The ascension of blockchain technology has also paved way for new fintech startups to occupy new niches. In addition, the popularity of cryptocurrencies has created a new way for these startups to raise money through Initial Coin Offerings (ICO). ICOs allow startups to release tokens and sell them to the public. In turn, tokens can be later sold or used as payment for products and services offered on the startup’s platform. The newly created ICO market is gaining a lot of ground with more than $1.5 billion raised by various companies in the first six months of 2017 alone.
Among various fintech startups that have emerged lately, one that stands out is Forty Seven Bank. What puts UK-based Forty Seven aside from other fintech startups is that it will not only focus on blockchain-based digital banking services, but will also incorporate traditional banking, thus integrating both digital and physical banking segments. Forty Seven Bank, which is currently conducting the second stage of its ICO planning to sell up to 9.96 million Forty Seven Bank Tokens (FSBT) at a current rate of 0.00393 ETH per one FSBT token, is developing a platform that would allow third parties to develop banking applications within its infrastructure. Forty Seven plans to deploy its software infrastructure by the second quarter of this year and by the end of 2019 it plans to apply and obtain a banking license and provide full-scale banking services.
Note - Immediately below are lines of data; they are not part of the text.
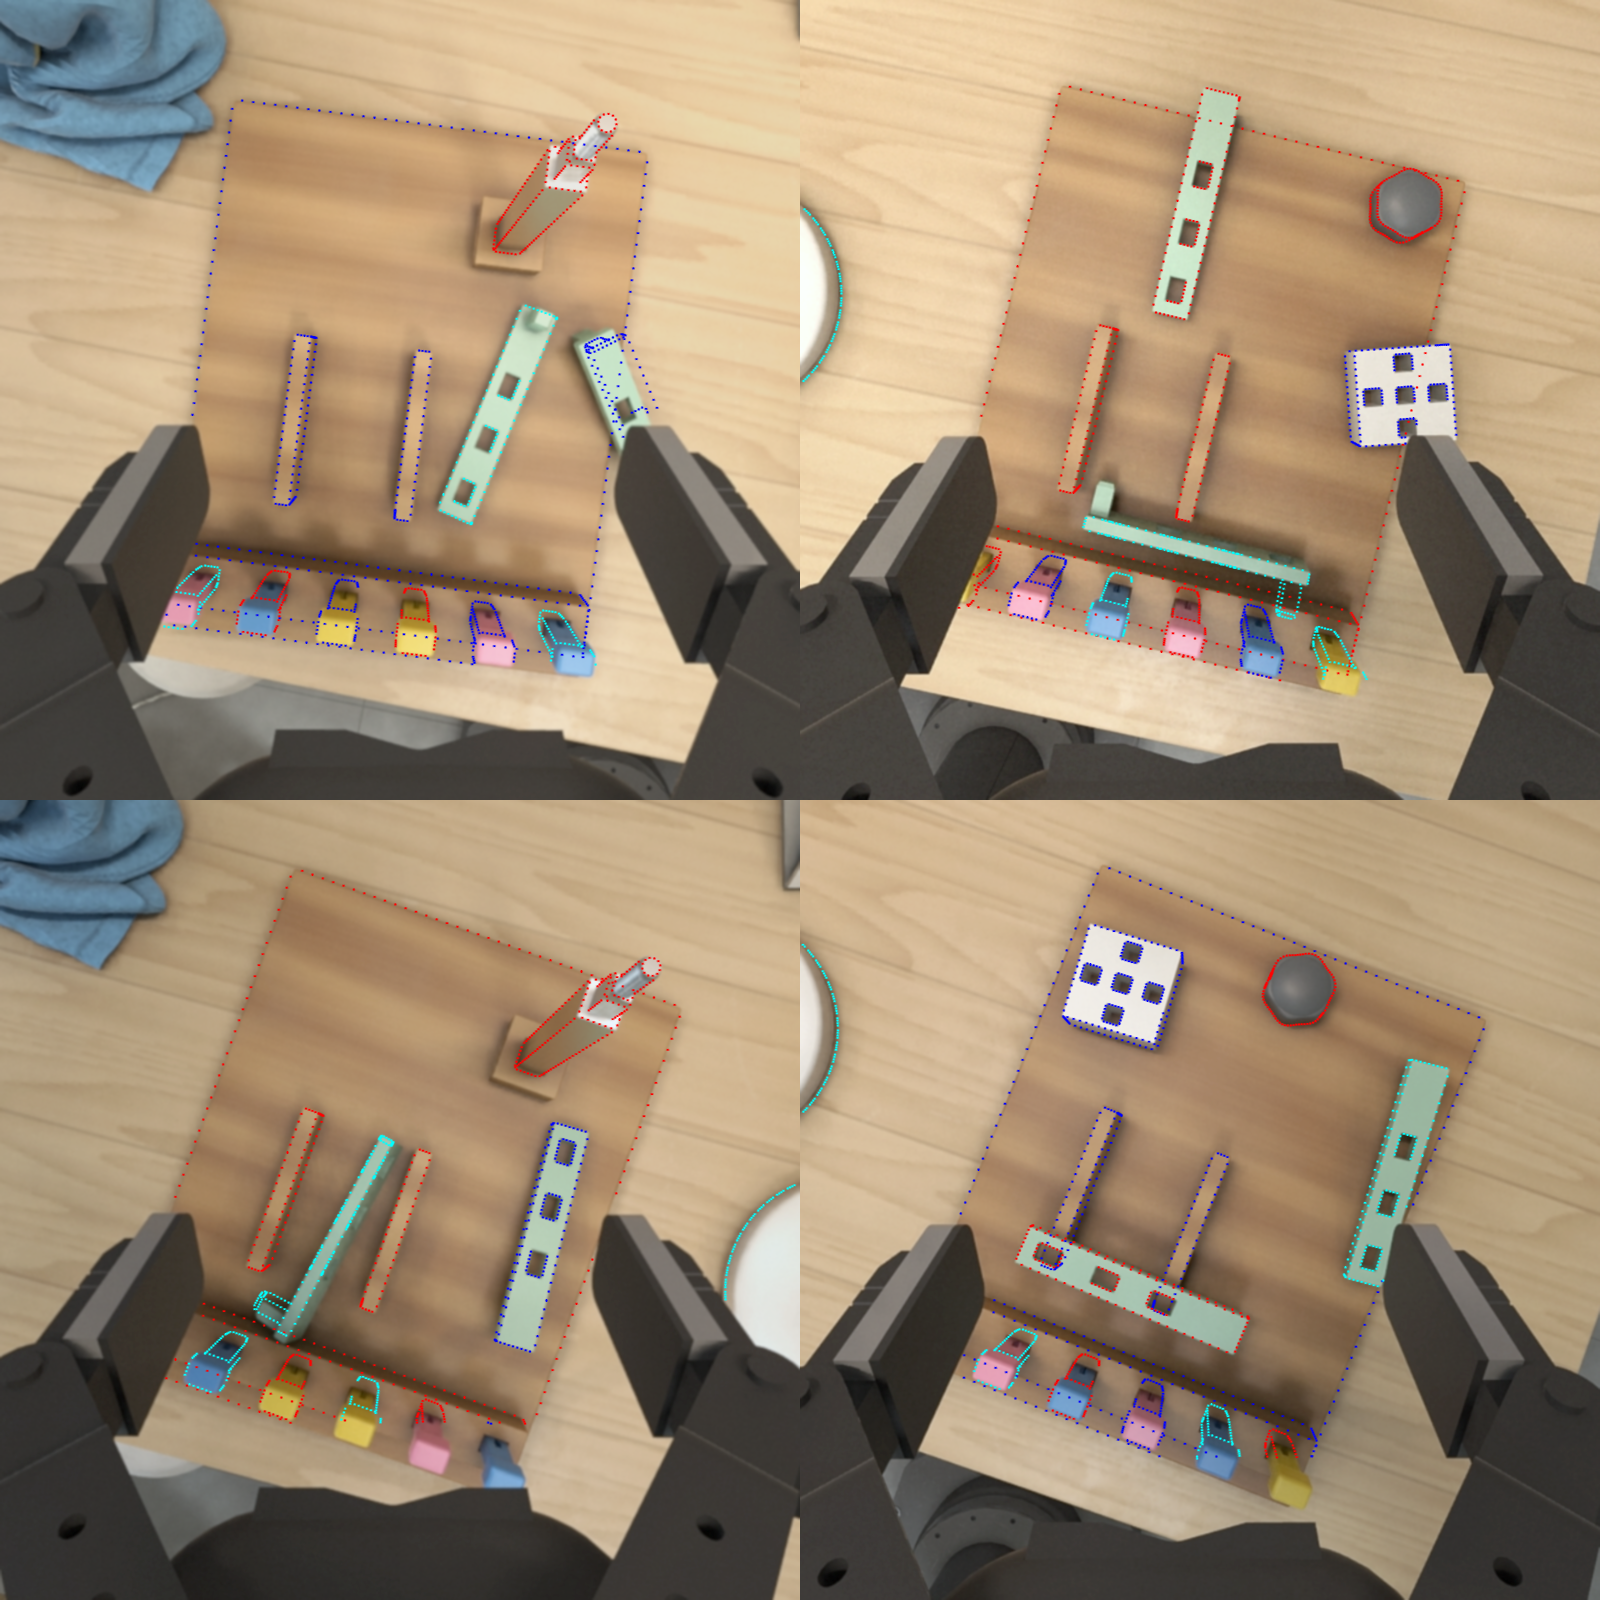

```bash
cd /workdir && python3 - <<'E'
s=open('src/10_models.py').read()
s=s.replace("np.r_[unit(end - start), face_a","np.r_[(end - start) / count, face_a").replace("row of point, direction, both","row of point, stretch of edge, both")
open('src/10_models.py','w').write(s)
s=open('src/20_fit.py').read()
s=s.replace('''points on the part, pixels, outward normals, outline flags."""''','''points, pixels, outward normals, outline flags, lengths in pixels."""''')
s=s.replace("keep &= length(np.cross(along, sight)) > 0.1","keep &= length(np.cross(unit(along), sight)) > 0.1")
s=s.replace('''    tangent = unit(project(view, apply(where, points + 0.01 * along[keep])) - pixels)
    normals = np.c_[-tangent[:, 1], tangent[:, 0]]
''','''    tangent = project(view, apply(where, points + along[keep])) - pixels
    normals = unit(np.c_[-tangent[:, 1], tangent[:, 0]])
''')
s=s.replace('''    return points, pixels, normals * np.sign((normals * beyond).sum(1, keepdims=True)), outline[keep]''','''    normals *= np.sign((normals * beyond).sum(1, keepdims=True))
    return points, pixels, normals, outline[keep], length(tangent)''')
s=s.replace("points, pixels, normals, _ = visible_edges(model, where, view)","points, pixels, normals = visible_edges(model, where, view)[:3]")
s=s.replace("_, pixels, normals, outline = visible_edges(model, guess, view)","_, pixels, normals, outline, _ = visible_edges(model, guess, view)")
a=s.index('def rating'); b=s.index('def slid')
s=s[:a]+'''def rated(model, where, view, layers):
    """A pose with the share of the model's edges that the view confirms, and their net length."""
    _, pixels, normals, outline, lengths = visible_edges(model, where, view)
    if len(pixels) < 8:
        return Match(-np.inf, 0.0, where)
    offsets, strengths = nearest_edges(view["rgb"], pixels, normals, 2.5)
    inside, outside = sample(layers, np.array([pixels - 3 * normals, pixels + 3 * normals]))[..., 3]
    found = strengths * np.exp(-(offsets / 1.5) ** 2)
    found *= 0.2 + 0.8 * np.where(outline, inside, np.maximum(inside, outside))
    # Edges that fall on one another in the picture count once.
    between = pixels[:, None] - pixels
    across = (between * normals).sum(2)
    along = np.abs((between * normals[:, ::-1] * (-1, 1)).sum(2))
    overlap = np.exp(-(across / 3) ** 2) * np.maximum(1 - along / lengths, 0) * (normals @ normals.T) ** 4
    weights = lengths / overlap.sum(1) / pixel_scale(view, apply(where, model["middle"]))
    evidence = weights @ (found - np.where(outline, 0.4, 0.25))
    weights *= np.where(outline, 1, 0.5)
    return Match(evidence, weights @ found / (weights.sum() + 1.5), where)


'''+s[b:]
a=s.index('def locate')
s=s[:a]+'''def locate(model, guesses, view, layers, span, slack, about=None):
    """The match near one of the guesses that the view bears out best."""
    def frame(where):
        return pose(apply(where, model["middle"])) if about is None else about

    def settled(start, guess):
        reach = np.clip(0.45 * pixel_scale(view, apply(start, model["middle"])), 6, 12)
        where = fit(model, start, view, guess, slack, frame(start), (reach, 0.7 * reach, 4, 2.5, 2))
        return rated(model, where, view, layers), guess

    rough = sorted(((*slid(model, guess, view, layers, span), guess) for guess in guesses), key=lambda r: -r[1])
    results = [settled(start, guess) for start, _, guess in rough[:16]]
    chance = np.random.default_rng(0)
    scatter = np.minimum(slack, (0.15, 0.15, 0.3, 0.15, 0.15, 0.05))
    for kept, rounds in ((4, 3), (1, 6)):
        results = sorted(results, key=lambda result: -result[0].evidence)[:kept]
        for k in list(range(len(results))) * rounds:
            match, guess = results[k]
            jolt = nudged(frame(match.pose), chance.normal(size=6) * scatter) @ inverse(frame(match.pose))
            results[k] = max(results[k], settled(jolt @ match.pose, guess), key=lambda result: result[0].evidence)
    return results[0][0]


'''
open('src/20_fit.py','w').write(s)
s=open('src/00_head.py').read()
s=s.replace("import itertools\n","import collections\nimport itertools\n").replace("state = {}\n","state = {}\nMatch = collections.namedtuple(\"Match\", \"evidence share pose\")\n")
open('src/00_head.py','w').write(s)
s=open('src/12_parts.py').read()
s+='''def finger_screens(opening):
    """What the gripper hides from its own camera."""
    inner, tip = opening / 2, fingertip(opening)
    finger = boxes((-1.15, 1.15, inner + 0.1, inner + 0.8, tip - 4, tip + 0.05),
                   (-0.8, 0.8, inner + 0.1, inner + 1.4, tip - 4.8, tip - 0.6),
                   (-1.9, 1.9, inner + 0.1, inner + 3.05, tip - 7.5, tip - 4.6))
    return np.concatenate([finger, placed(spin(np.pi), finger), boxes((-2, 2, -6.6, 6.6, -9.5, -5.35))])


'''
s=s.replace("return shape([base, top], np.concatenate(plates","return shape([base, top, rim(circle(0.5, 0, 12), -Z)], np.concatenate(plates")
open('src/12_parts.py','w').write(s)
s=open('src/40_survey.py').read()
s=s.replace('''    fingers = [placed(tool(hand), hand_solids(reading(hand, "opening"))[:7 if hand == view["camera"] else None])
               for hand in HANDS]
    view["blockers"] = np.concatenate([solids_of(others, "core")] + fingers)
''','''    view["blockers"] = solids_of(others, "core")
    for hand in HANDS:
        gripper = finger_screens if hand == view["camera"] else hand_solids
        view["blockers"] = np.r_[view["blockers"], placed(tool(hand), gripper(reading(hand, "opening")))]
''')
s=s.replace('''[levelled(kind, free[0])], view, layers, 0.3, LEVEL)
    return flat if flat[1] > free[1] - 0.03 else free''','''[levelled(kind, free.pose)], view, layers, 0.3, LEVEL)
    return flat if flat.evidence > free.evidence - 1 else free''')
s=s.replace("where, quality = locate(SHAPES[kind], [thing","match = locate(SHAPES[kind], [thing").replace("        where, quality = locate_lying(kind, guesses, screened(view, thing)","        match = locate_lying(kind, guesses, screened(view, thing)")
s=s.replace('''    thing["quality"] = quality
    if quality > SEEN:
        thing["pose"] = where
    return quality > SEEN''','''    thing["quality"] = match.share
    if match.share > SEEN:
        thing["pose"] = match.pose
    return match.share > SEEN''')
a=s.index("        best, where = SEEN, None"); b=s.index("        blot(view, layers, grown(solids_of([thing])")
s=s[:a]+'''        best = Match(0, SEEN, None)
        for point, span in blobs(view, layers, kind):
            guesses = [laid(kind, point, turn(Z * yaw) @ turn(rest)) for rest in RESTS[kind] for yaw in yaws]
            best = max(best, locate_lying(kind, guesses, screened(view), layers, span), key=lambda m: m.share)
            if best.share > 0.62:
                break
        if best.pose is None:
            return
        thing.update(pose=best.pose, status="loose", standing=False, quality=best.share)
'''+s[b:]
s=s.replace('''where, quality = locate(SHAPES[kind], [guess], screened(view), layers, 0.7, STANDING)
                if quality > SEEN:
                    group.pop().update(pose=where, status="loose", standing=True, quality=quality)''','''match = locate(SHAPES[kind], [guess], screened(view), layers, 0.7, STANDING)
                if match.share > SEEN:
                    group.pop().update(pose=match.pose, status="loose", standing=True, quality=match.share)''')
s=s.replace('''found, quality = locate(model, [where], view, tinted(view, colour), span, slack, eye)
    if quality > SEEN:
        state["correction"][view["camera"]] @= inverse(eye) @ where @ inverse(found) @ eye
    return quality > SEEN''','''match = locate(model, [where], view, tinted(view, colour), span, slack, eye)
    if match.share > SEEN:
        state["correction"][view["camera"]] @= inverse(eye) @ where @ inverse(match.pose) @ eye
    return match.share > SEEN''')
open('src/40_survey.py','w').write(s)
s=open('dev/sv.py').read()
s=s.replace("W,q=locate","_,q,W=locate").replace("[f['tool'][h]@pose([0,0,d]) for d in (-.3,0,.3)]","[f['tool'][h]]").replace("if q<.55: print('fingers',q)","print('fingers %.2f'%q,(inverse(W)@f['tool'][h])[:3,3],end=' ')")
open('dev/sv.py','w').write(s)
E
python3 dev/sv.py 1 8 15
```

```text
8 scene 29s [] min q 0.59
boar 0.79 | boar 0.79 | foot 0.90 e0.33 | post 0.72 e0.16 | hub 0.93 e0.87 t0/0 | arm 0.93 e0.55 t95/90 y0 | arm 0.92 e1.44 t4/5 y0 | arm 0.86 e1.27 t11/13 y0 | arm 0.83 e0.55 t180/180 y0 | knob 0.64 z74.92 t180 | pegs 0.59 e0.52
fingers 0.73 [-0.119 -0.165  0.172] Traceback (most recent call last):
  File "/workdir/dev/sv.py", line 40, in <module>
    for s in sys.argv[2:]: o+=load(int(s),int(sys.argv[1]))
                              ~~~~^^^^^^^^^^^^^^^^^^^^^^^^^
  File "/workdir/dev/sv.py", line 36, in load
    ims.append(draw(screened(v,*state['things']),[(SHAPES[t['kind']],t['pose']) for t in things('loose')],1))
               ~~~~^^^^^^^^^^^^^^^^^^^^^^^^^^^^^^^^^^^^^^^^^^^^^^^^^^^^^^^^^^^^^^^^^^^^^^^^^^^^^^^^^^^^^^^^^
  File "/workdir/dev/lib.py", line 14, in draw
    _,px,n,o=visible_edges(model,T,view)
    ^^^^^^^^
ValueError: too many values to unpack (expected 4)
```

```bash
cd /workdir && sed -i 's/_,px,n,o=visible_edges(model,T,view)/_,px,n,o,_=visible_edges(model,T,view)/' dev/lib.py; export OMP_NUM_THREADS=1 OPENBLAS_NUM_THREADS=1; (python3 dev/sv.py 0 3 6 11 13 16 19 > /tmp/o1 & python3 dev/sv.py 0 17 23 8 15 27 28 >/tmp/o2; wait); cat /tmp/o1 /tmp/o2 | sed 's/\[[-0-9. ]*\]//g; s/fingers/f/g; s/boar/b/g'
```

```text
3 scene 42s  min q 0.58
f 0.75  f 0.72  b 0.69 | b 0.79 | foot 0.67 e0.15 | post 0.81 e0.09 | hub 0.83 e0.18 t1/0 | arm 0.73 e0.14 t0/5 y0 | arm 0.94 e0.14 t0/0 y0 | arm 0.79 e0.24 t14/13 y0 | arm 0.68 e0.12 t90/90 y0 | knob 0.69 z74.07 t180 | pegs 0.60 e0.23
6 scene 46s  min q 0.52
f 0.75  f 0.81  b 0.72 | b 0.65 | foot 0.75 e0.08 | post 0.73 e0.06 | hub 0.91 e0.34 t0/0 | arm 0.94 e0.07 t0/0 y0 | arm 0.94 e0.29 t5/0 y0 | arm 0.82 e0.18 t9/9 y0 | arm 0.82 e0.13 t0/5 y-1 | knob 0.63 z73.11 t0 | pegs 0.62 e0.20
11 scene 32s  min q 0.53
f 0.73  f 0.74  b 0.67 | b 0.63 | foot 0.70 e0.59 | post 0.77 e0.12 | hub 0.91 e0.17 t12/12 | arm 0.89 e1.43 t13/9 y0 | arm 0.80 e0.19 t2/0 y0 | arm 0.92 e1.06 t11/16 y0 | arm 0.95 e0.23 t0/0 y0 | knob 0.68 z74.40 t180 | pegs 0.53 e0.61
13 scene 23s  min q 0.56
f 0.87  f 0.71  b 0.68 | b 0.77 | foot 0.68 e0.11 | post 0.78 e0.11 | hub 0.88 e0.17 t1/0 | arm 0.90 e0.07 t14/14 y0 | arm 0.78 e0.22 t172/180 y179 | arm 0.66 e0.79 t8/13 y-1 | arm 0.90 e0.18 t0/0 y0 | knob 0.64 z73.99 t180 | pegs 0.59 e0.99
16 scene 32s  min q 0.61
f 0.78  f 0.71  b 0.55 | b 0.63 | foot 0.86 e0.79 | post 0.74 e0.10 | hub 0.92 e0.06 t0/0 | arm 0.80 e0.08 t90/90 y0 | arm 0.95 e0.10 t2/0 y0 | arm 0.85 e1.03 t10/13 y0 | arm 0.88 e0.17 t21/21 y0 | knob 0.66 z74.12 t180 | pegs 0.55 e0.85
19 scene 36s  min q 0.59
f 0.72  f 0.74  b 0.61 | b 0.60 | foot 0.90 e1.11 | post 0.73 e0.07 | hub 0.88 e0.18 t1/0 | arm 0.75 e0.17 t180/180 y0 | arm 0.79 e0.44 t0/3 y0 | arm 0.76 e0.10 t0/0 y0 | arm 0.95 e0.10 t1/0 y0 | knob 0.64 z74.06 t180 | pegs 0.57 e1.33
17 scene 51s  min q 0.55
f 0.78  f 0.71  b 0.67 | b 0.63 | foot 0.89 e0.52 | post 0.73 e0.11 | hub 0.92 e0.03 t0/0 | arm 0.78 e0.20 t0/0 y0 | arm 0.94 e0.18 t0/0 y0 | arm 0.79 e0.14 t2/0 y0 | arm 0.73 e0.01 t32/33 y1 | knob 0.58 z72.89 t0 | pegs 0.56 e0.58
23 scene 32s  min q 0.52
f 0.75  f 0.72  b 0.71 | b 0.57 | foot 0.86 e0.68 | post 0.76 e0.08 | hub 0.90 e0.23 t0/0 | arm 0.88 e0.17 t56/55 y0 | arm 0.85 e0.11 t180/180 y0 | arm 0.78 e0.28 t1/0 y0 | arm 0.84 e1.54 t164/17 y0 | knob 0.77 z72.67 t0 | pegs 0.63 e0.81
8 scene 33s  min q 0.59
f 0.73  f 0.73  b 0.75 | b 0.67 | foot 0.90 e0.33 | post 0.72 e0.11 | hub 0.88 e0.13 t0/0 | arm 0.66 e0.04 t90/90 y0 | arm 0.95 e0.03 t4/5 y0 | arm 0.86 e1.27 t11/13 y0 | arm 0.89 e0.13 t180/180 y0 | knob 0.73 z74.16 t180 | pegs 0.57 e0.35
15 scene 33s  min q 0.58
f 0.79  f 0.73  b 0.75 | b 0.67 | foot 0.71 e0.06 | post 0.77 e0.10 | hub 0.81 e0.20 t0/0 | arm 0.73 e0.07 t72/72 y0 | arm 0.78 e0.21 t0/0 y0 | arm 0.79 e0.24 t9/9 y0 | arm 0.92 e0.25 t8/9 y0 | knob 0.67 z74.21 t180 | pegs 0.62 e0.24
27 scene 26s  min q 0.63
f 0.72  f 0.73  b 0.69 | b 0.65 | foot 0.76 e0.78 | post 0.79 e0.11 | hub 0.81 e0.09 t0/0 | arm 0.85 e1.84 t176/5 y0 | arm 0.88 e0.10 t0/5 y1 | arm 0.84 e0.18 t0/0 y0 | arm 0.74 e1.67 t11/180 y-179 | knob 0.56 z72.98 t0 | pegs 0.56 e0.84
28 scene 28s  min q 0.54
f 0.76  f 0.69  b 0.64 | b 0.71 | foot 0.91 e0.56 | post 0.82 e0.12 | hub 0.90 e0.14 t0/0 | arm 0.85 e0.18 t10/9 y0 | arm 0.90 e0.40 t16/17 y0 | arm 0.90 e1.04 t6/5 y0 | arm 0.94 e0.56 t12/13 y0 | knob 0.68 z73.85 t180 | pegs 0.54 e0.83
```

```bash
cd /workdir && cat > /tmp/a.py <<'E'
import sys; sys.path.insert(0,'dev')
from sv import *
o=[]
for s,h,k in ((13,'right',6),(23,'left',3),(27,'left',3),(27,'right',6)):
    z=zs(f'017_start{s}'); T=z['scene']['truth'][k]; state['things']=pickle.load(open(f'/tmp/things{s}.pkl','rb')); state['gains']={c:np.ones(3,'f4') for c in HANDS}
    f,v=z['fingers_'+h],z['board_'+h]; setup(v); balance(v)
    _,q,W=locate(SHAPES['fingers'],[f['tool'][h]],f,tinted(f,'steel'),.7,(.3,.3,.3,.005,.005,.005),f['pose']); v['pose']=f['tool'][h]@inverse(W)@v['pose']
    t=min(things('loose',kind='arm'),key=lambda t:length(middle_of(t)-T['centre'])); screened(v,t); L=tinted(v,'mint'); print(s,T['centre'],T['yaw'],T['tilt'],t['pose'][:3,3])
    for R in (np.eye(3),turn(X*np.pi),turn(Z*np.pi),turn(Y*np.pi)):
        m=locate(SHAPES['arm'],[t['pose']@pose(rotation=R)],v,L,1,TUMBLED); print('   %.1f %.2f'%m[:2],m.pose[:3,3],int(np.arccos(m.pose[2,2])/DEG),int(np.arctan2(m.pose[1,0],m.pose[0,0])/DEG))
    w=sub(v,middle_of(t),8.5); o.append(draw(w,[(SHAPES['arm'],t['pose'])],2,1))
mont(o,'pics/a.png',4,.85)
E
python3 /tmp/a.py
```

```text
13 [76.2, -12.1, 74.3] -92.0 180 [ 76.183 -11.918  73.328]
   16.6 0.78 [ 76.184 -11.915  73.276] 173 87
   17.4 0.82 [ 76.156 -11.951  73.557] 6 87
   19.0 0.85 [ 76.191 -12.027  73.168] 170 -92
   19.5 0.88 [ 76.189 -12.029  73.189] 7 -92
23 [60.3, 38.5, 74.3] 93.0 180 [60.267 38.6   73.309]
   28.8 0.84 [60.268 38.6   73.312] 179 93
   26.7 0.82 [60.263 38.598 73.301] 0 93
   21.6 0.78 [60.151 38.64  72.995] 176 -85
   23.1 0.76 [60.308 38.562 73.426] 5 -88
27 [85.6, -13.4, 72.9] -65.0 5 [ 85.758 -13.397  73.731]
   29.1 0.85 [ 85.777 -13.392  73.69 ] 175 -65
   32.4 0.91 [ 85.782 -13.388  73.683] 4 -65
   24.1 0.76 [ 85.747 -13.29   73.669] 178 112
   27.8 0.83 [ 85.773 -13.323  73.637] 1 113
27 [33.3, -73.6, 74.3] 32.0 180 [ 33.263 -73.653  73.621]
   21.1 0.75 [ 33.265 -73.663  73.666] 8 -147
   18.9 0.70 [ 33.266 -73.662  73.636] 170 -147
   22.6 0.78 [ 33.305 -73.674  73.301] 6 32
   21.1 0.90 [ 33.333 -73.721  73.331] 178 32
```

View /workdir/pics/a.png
Forty Seven plans to offer its platform to other fintech startups, offering them the possibility to develop their own White Label bank or financial services institution and use the company’s existing infrastructure, which is already covered with a banking license and is complaint with the existing European and global regulations, such as the Basel III global regulatory framework and EU Payment Services Directive 2 (PSD2), which sets the legal foundation for the further development of an integrated internal market for electronic payments within the EU.
Private customers will be able to benefit from Forty Seven’s featured product, Multi-Asset Account, which is an application that can tie together several bank accounts (from different banks) with digital currency and investment accounts. Among its other traditional banking services, Forty Seven plans to offer insurance, payment and transfer services, as well as cash withdrawals at its own Smart ATMs and POS terminals that will include biometrics, allowing customers to link their credit cards or accounts to their fingerprints thus ensuring a more efficient payment process.